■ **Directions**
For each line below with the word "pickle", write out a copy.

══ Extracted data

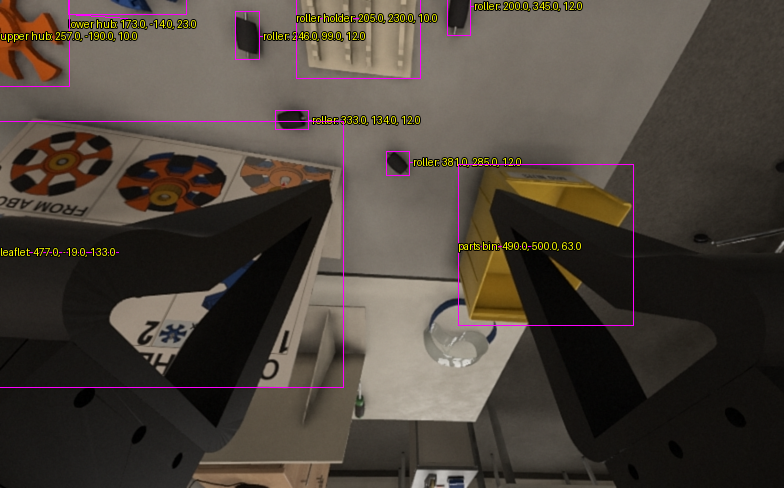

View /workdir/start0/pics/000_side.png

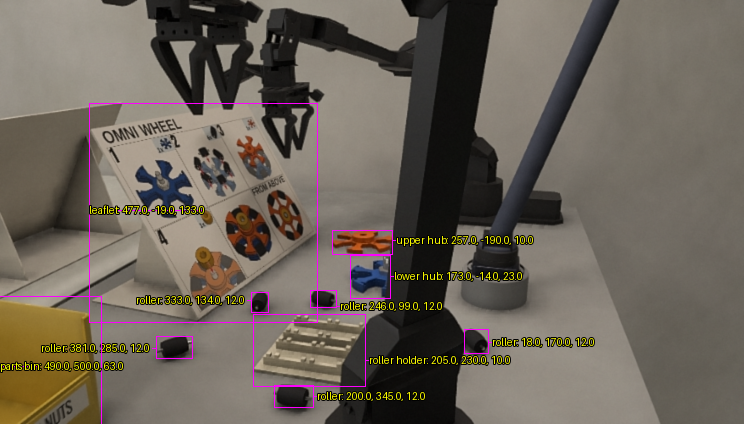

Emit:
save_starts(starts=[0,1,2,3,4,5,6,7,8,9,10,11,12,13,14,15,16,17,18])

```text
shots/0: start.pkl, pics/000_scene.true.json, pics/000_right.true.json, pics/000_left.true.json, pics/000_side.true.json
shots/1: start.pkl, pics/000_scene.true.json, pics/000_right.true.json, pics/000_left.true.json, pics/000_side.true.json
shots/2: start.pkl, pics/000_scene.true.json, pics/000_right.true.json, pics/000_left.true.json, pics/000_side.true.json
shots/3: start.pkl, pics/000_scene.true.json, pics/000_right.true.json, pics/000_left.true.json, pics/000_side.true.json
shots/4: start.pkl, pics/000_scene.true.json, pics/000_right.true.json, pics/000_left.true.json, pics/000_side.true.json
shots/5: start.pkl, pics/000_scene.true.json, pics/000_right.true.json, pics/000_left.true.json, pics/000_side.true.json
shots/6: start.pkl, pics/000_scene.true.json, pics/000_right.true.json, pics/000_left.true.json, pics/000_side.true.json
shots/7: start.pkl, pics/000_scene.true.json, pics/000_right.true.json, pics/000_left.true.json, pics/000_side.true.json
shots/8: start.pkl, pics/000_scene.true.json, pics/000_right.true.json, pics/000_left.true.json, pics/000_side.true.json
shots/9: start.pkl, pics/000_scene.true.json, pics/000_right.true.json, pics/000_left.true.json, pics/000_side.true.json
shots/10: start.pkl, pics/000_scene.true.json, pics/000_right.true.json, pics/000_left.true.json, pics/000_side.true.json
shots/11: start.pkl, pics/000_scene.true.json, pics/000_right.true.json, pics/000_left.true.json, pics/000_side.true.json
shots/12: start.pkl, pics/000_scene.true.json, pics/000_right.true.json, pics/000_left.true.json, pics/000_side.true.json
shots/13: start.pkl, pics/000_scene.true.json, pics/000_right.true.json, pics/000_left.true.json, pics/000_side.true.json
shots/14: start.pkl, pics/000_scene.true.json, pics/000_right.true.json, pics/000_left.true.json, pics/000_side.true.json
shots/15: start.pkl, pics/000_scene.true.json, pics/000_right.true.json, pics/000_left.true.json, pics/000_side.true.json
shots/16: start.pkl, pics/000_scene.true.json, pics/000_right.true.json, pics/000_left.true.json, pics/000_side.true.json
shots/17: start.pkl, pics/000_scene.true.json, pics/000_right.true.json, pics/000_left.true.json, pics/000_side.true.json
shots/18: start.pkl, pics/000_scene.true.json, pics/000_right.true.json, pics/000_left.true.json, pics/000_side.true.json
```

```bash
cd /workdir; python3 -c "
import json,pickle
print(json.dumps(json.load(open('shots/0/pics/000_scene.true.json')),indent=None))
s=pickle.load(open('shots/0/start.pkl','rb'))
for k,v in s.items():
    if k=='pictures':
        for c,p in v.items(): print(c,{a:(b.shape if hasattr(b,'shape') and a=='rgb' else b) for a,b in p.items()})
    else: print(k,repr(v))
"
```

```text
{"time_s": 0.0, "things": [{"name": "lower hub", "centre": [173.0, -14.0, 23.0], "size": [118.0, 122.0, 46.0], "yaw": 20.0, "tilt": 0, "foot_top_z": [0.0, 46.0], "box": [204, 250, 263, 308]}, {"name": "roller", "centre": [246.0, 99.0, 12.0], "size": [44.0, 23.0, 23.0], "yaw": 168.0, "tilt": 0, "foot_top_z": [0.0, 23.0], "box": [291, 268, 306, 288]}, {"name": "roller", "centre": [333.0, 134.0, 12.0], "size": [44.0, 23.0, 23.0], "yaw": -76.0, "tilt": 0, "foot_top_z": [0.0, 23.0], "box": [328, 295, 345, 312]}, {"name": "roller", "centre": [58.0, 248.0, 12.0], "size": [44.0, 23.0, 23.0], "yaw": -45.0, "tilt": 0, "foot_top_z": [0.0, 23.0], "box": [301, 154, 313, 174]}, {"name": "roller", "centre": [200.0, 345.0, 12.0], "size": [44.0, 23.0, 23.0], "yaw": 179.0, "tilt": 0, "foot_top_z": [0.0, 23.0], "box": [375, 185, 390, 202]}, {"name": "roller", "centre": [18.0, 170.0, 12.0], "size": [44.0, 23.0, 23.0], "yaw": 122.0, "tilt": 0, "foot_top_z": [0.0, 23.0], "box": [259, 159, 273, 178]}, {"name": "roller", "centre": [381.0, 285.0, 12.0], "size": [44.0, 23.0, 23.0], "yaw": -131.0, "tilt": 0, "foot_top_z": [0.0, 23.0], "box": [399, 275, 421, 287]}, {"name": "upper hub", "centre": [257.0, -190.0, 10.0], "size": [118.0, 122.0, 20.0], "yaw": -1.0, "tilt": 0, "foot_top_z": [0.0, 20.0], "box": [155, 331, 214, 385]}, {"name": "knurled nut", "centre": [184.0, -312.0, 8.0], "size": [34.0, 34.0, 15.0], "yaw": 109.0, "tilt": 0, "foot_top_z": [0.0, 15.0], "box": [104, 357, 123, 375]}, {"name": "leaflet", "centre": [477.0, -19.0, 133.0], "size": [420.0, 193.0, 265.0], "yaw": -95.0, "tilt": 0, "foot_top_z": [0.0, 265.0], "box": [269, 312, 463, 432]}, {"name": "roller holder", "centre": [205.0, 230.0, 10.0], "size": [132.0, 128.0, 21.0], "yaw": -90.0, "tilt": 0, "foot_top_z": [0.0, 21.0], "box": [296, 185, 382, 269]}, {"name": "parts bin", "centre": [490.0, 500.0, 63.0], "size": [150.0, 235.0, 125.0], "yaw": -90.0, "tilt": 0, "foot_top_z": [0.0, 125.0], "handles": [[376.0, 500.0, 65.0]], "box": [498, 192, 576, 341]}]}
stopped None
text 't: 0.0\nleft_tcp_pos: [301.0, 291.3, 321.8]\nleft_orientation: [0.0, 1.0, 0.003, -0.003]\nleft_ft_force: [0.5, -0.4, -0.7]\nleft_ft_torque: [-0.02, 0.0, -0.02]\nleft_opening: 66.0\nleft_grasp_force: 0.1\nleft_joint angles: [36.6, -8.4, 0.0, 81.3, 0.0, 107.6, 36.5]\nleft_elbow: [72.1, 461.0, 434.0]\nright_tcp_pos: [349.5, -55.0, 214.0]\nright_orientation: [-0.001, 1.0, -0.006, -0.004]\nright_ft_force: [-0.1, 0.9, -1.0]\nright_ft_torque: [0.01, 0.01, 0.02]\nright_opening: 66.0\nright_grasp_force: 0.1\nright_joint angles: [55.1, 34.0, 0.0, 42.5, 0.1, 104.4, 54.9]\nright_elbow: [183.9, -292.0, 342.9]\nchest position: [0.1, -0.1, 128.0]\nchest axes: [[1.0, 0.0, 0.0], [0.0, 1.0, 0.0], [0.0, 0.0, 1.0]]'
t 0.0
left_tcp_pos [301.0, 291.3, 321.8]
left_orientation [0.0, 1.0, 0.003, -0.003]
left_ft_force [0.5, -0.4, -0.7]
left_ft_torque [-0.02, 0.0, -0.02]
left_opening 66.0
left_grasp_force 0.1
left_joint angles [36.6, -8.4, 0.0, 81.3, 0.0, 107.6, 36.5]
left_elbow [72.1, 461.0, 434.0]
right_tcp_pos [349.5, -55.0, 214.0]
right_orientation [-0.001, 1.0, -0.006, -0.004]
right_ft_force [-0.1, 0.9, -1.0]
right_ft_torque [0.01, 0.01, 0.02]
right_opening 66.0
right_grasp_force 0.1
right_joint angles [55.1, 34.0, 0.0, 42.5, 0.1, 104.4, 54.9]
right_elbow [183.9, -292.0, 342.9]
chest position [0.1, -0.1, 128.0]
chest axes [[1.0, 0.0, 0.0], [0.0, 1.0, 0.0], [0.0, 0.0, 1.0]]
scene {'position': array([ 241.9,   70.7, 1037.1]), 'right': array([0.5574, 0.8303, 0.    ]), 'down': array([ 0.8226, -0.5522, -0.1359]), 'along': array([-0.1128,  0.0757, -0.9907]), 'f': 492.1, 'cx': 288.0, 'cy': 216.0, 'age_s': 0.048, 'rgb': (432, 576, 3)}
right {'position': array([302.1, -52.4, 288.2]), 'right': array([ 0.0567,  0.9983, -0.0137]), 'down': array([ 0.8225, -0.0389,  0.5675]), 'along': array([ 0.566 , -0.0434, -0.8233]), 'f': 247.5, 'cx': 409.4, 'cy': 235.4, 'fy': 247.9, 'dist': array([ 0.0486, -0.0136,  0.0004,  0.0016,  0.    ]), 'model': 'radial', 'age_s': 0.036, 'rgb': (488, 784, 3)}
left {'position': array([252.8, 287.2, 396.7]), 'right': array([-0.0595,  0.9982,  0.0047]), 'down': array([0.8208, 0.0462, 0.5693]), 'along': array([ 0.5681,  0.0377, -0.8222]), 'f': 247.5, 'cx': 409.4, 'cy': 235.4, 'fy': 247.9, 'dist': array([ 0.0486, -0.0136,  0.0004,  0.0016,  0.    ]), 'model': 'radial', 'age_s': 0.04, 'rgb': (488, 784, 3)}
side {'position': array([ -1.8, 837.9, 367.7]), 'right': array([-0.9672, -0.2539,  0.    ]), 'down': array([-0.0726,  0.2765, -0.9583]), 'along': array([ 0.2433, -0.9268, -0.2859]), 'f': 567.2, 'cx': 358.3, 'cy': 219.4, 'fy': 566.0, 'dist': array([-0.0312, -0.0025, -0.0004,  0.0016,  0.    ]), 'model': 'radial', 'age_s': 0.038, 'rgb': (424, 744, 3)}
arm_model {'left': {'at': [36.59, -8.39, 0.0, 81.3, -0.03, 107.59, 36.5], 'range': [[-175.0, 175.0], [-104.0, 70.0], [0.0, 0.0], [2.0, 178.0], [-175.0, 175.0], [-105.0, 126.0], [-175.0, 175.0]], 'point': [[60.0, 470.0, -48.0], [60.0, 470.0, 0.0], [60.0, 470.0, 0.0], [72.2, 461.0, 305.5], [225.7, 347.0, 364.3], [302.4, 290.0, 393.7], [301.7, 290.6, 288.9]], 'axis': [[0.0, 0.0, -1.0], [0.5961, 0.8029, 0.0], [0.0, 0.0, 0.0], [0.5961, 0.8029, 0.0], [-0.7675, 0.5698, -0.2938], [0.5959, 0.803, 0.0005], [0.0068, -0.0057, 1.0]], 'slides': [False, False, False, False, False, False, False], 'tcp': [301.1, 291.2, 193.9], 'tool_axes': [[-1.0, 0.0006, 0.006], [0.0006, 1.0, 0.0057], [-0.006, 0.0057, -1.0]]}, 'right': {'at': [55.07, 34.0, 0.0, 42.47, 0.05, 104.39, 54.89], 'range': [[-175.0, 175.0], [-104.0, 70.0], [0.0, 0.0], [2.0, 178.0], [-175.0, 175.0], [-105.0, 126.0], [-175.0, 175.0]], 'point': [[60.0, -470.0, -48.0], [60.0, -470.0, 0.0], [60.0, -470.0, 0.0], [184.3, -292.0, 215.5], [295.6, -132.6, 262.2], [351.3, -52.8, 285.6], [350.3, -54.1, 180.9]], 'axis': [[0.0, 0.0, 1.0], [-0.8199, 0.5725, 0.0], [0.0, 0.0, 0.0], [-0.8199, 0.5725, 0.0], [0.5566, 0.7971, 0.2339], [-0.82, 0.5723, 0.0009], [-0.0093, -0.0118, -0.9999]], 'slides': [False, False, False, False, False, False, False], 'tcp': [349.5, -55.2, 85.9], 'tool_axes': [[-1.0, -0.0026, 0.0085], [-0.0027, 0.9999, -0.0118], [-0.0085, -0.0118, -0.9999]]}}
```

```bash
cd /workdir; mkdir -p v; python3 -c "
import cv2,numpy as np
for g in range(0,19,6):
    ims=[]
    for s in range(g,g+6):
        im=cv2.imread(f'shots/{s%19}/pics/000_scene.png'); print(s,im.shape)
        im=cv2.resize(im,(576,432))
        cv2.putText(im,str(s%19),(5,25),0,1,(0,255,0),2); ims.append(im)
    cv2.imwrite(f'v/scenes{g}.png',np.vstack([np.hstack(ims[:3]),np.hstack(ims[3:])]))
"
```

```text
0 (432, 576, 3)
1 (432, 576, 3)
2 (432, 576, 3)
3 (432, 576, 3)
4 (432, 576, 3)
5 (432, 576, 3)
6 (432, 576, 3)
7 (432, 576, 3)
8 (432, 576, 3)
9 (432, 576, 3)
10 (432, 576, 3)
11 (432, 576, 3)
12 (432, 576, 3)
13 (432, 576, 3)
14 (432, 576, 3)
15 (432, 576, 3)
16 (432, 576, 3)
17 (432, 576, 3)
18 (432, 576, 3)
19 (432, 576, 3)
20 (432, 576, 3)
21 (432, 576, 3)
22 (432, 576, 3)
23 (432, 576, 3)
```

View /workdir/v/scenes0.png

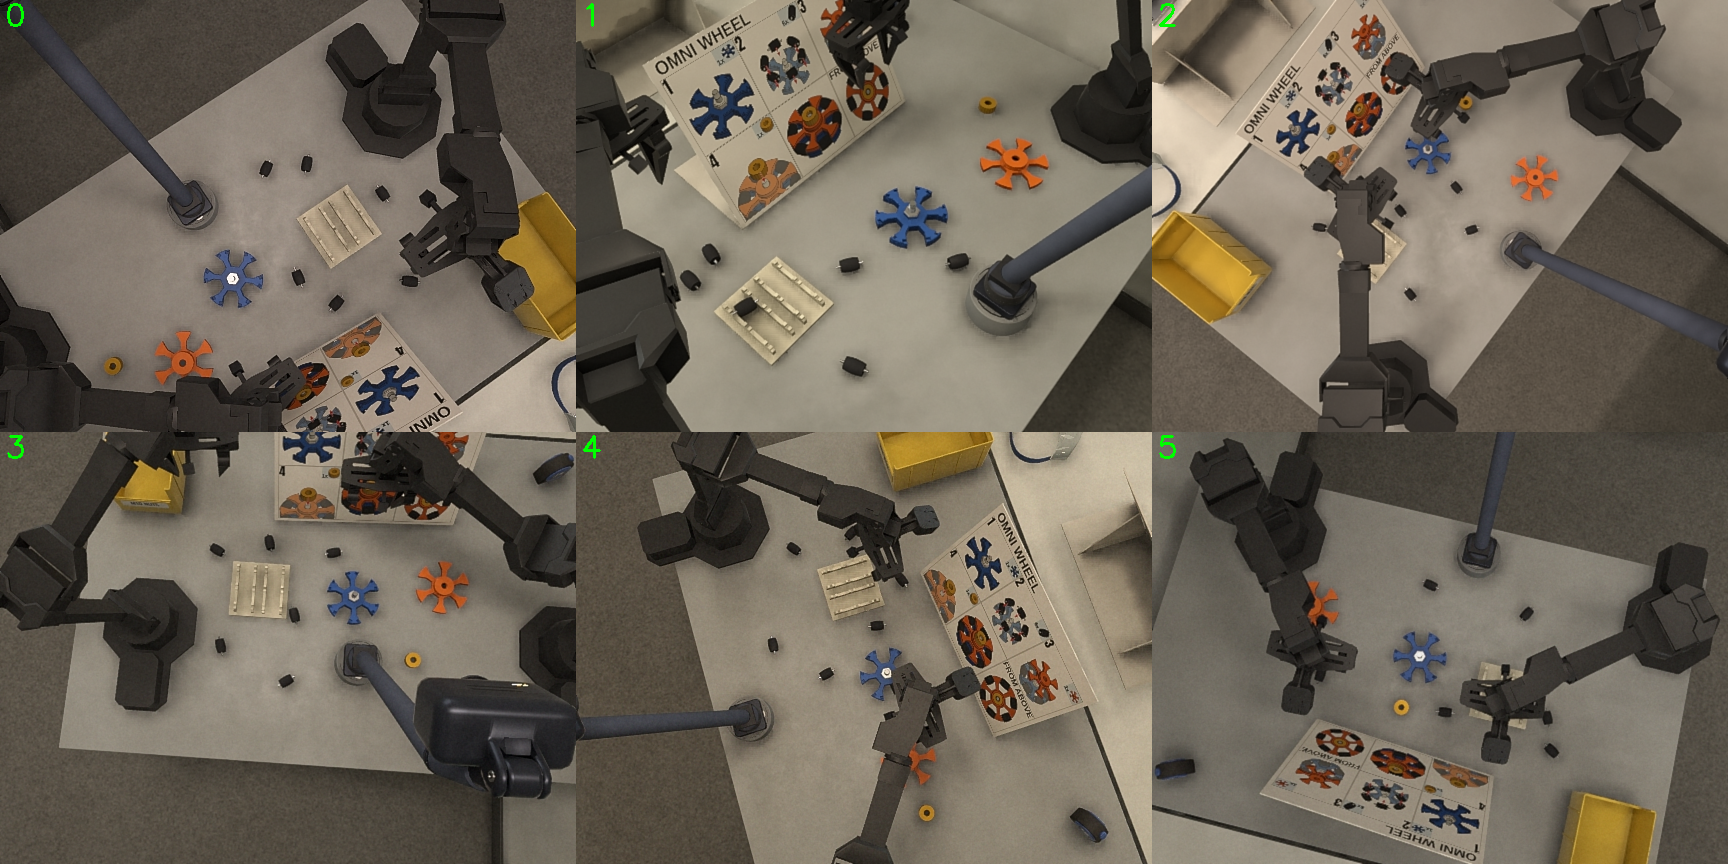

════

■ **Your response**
import json,pickle
s=pickle.load(open('shots/0/start.pkl','rb'))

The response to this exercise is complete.